Prof. Dr. H. c. mult. Friedrich August von Hayek (1899-1992)
The HIBS carries Hayek’s name because it is committed to the work of the social philosopher and economist. The dissemination of his most important thoughts is of particular concern to us.
Friedrich A. von Hayek was born in Vienna on 8 May 1899. His father was a doctor as well as a professor of botany. As a doctor, he rose to the presidency of the Society of German Doctors in Vienna. As a botany professor he wrote recognised standard works on the plant geography of Austria. Outstanding scientists, such as the Nobel Prize winner Konrad Lorenz, socialised with the Hayek family.
After the First World War, Friedrich A. von Hayek studied law and political science in his home town. He spent a year studying in the USA, then earned his doctorate in law in Vienna, followed by a doctorate in politics, before habilitating in 1921.
In 1932 Hayek became Professor of Political Economy and Statistics at the London School of Economics (LSE). He moved to London and became a British citizen. After 20 years, starting in 1950, he spent twelve years as a professor of Moral and Social Sciences at the University of Chicago. This is where the epoch-making work “The Constitution of Liberty” (1960) about the foundations of liberal social orders was written.
In 1962 he accepted Walter Eucken’s chair at the University of Freiburg i. Br. In 1968 he took on a professorship at the University of Salzburg before returning to Freiburg in 1977. After his retirement, he completed the trilogy “Law, Legislation and Liberty” (1973, 1976, 1979), which is considered as his most important work.

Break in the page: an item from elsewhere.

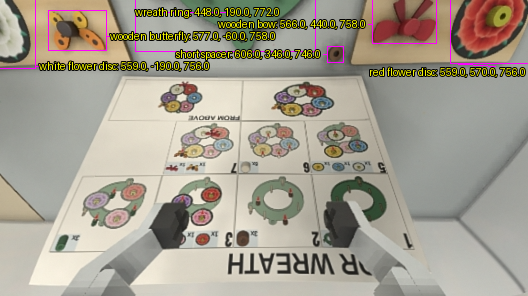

Even during the war, in 1944, Hayek had taken the initiative to found a “liberal international” – a society in which liberal historians, social scientists and economists would come together to engage in joint action. This is how the legendary and famous “Mont Pèlerin Society” came into being, named after the place above Lake Geneva. Among the first participants were Ludwig von Mises, Walter Eucken, Milton Friedman, Karl E. Popper and Wilhelm Röpke. Later, Ludwig Erhard was included.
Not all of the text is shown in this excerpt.